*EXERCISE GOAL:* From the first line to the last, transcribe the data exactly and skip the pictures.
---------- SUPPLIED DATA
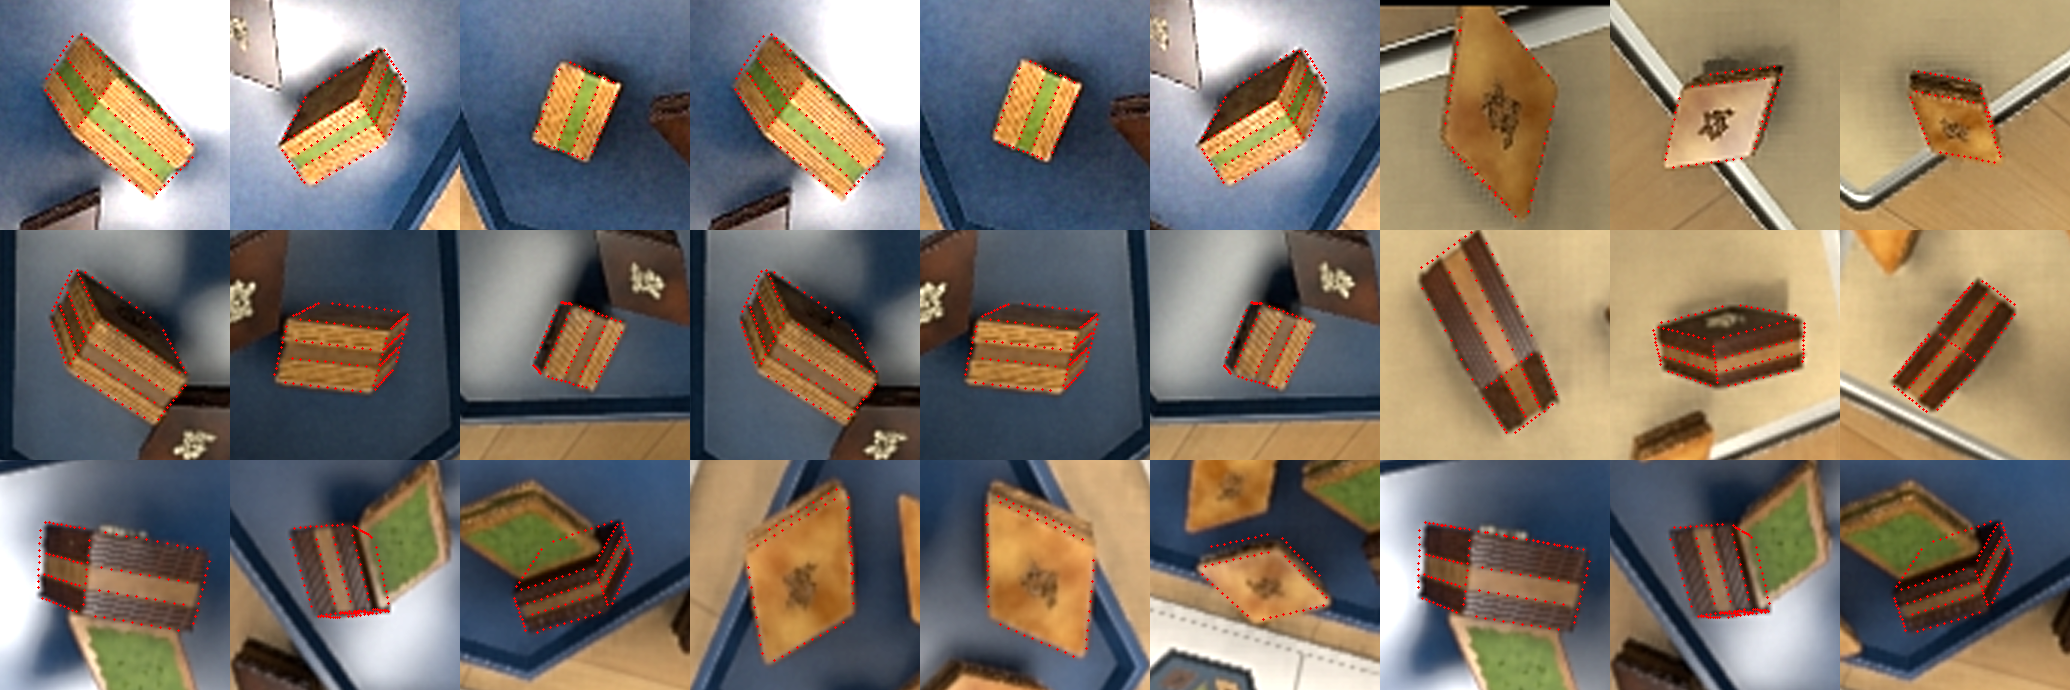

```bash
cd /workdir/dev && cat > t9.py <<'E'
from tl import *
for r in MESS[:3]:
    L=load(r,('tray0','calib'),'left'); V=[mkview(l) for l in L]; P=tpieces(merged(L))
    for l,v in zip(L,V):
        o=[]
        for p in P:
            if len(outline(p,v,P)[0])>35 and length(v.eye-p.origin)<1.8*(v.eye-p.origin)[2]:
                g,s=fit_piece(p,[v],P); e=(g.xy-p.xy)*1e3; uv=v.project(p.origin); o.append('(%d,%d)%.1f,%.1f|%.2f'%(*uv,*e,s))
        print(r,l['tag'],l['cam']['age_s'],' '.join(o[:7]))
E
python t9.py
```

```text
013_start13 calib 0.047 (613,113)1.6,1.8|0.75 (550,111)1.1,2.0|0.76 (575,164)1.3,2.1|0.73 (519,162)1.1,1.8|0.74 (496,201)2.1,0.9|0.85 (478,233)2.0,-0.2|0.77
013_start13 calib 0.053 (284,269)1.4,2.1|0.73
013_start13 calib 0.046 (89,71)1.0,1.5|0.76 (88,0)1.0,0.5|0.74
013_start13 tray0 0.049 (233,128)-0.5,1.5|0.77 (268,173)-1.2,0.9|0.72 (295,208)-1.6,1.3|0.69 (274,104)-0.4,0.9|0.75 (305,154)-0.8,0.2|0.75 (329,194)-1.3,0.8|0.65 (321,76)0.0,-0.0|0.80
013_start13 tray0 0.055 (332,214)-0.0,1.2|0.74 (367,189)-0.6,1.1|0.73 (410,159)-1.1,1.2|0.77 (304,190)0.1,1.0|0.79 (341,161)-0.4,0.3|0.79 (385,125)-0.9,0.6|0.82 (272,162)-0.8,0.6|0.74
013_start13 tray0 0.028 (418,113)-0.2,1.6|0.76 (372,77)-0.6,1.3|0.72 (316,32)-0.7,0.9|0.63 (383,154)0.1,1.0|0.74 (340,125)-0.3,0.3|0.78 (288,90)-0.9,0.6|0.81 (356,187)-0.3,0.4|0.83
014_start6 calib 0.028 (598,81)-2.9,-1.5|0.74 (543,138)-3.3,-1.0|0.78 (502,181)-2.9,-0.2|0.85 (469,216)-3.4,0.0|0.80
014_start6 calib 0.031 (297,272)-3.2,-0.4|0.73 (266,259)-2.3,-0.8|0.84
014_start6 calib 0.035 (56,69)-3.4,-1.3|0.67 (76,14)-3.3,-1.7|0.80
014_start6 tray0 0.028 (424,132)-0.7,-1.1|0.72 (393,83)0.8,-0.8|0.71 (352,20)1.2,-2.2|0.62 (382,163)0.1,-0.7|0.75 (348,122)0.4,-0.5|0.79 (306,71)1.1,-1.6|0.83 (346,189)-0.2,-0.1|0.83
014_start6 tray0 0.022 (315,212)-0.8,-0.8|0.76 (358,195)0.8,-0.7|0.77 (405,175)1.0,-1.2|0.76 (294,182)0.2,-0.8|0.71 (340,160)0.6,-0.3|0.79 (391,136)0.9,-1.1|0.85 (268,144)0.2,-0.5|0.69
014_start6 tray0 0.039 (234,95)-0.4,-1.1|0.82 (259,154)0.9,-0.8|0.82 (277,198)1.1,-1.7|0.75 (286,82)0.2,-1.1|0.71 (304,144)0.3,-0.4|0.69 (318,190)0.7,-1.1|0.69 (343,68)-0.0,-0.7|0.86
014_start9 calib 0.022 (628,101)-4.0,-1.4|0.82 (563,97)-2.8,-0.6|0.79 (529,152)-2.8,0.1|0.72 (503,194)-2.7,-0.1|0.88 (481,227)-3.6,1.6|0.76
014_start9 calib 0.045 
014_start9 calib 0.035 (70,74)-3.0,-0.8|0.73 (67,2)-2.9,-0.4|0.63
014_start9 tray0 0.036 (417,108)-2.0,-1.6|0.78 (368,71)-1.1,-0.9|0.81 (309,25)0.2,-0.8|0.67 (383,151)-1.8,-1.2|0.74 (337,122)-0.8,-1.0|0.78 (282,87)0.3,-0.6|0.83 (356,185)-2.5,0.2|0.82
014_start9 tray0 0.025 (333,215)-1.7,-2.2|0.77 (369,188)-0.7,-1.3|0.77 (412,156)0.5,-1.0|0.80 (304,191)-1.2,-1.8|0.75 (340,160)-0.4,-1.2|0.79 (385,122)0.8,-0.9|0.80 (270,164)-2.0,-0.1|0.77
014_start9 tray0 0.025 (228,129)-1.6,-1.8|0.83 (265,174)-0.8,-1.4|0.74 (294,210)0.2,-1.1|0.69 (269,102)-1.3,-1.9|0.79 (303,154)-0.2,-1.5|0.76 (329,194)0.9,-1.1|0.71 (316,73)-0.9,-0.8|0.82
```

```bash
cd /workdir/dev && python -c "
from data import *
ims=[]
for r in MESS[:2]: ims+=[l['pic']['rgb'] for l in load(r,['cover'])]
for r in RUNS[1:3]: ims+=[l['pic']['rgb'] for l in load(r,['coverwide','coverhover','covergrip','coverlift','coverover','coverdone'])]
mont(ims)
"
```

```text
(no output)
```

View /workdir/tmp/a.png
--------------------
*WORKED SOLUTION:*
```bash
cd /workdir/dev && cat > t9.py <<'E'
from tl import *
for r in MESS[:3]:
    L=load(r,('tray0','calib'),'left'); V=[mkview(l) for l in L]; P=tpieces(merged(L))
    for l,v in zip(L,V):
        o=[]
        for p in P:
            if len(outline(p,v,P)[0])>35 and length(v.eye-p.origin)<1.8*(v.eye-p.origin)[2]:
                g,s=fit_piece(p,[v],P); e=(g.xy-p.xy)*1e3; uv=v.project(p.origin); o.append('(%d,%d)%.1f,%.1f|%.2f'%(*uv,*e,s))
        print(r,l['tag'],l['cam']['age_s'],' '.join(o[:7]))
E
python t9.py
```

```text
013_start13 calib 0.047 (613,113)1.6,1.8|0.75 (550,111)1.1,2.0|0.76 (575,164)1.3,2.1|0.73 (519,162)1.1,1.8|0.74 (496,201)2.1,0.9|0.85 (478,233)2.0,-0.2|0.77
013_start13 calib 0.053 (284,269)1.4,2.1|0.73
013_start13 calib 0.046 (89,71)1.0,1.5|0.76 (88,0)1.0,0.5|0.74
013_start13 tray0 0.049 (233,128)-0.5,1.5|0.77 (268,173)-1.2,0.9|0.72 (295,208)-1.6,1.3|0.69 (274,104)-0.4,0.9|0.75 (305,154)-0.8,0.2|0.75 (329,194)-1.3,0.8|0.65 (321,76)0.0,-0.0|0.80
013_start13 tray0 0.055 (332,214)-0.0,1.2|0.74 (367,189)-0.6,1.1|0.73 (410,159)-1.1,1.2|0.77 (304,190)0.1,1.0|0.79 (341,161)-0.4,0.3|0.79 (385,125)-0.9,0.6|0.82 (272,162)-0.8,0.6|0.74
013_start13 tray0 0.028 (418,113)-0.2,1.6|0.76 (372,77)-0.6,1.3|0.72 (316,32)-0.7,0.9|0.63 (383,154)0.1,1.0|0.74 (340,125)-0.3,0.3|0.78 (288,90)-0.9,0.6|0.81 (356,187)-0.3,0.4|0.83
014_start6 calib 0.028 (598,81)-2.9,-1.5|0.74 (543,138)-3.3,-1.0|0.78 (502,181)-2.9,-0.2|0.85 (469,216)-3.4,0.0|0.80
014_start6 calib 0.031 (297,272)-3.2,-0.4|0.73 (266,259)-2.3,-0.8|0.84
014_start6 calib 0.035 (56,69)-3.4,-1.3|0.67 (76,14)-3.3,-1.7|0.80
014_start6 tray0 0.028 (424,132)-0.7,-1.1|0.72 (393,83)0.8,-0.8|0.71 (352,20)1.2,-2.2|0.62 (382,163)0.1,-0.7|0.75 (348,122)0.4,-0.5|0.79 (306,71)1.1,-1.6|0.83 (346,189)-0.2,-0.1|0.83
014_start6 tray0 0.022 (315,212)-0.8,-0.8|0.76 (358,195)0.8,-0.7|0.77 (405,175)1.0,-1.2|0.76 (294,182)0.2,-0.8|0.71 (340,160)0.6,-0.3|0.79 (391,136)0.9,-1.1|0.85 (268,144)0.2,-0.5|0.69
014_start6 tray0 0.039 (234,95)-0.4,-1.1|0.82 (259,154)0.9,-0.8|0.82 (277,198)1.1,-1.7|0.75 (286,82)0.2,-1.1|0.71 (304,144)0.3,-0.4|0.69 (318,190)0.7,-1.1|0.69 (343,68)-0.0,-0.7|0.86
014_start9 calib 0.022 (628,101)-4.0,-1.4|0.82 (563,97)-2.8,-0.6|0.79 (529,152)-2.8,0.1|0.72 (503,194)-2.7,-0.1|0.88 (481,227)-3.6,1.6|0.76
014_start9 calib 0.045 
014_start9 calib 0.035 (70,74)-3.0,-0.8|0.73 (67,2)-2.9,-0.4|0.63
014_start9 tray0 0.036 (417,108)-2.0,-1.6|0.78 (368,71)-1.1,-0.9|0.81 (309,25)0.2,-0.8|0.67 (383,151)-1.8,-1.2|0.74 (337,122)-0.8,-1.0|0.78 (282,87)0.3,-0.6|0.83 (356,185)-2.5,0.2|0.82
014_start9 tray0 0.025 (333,215)-1.7,-2.2|0.77 (369,188)-0.7,-1.3|0.77 (412,156)0.5,-1.0|0.80 (304,191)-1.2,-1.8|0.75 (340,160)-0.4,-1.2|0.79 (385,122)0.8,-0.9|0.80 (270,164)-2.0,-0.1|0.77
014_start9 tray0 0.025 (228,129)-1.6,-1.8|0.83 (265,174)-0.8,-1.4|0.74 (294,210)0.2,-1.1|0.69 (269,102)-1.3,-1.9|0.79 (303,154)-0.2,-1.5|0.76 (329,194)0.9,-1.1|0.71 (316,73)-0.9,-0.8|0.82
```

```bash
cd /workdir/dev && python -c "
from data import *
ims=[]
for r in MESS[:2]: ims+=[l['pic']['rgb'] for l in load(r,['cover'])]
for r in RUNS[1:3]: ims+=[l['pic']['rgb'] for l in load(r,['coverwide','coverhover','covergrip','coverlift','coverover','coverdone'])]
mont(ims)
"
```

```text
(no output)
```

View /workdir/tmp/a.png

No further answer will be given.